If there is liquid water stored on the canopy and the canopy temperature is less than 0 C, the available energy sink HFREZ is calculated from CHCAP and the difference between TCAN and 0 C, and compared with HCONV, calculated as the energy sink required to freeze all of the liquid water on the canopy. If HFREZ \(\leq\) HCONV, the amount of water that can be frozen is calculated using the latent heat of melting. The fractional coverages of frozen and liquid water FSNOWC and FRAINC and their masses SNOCAN and RAICAN are adjusted accordingly, TCAN is set to 0 C, and the amount of energy involved is subtracted from the internal energy HTCC and added to HMFC. Otherwise all of the intercepted liquid water is converted to frozen water, and the energy available for cooling the canopy is calculated as HCOOL = HFREZ – HCONV. This available energy is applied to decreasing the temperature of the canopy, using the specific heat of the canopy elements, and the amount of energy that was involved in the phase change is subtracted from HTCC and added to HMFC.

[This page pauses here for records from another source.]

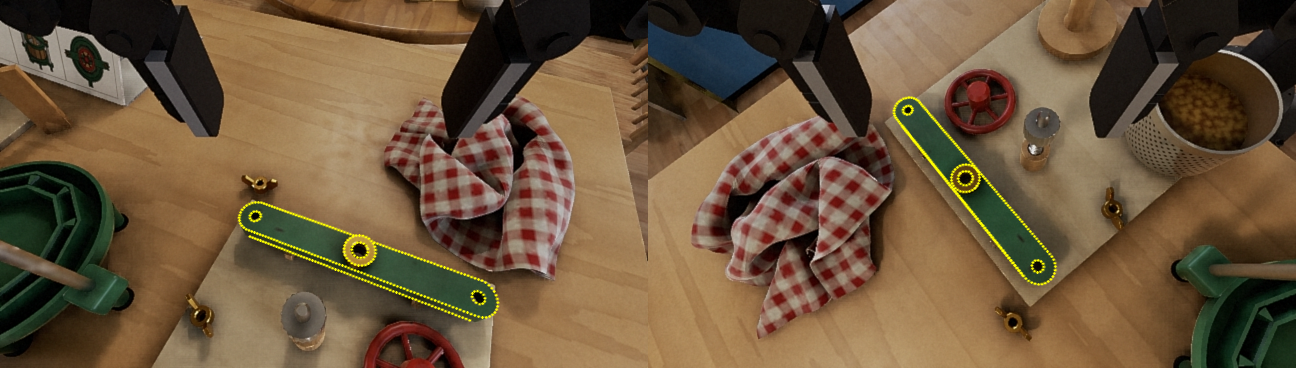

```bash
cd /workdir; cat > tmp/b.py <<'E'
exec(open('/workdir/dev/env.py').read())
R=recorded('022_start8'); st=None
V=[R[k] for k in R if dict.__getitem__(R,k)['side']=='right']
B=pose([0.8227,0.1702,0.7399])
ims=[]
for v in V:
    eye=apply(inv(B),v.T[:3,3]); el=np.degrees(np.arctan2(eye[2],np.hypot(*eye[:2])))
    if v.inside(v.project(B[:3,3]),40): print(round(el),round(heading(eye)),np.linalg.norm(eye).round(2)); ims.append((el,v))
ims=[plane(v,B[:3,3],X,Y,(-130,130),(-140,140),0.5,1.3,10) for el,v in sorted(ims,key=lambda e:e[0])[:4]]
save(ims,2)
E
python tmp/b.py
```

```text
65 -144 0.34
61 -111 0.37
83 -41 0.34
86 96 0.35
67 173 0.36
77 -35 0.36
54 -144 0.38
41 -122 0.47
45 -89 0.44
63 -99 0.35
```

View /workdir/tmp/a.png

If there is frozen water stored on the canopy and the canopy temperature is greater than 0 C, the available energy for melting, HMELT, is calculated from CHCAP and the difference between TCAN and 0 C, and compared with HCONV, calculated as the energy required to melt all of the frozen water on the canopy. If HMELT \(\leq\) HCONV, the amount of frozen water that can be melted is calculated using the latent heat of melting. The fractional coverages of frozen and liquid water FSNOWC and FRAINC and their masses SNOCAN and RAICAN are adjusted accordingly, TCAN is set to 0 C, and the amount of energy involved is subtracted from HTCC and added to HMFC. Otherwise, all of the intercepted frozen water is converted to liquid water, and the energy available for warming the canopy is calculated as HWARM = HMELT – HCONV. This available energy is applied to increasing the temperature of the canopy, using the specific heats of the canopy elements, and the amount of energy that was involved in the phase change is subtracted from HTCC and added to HMFC.
In the final cleanup, the canopy heat capacity is recomputed and the remaining internal energy calculations are completed.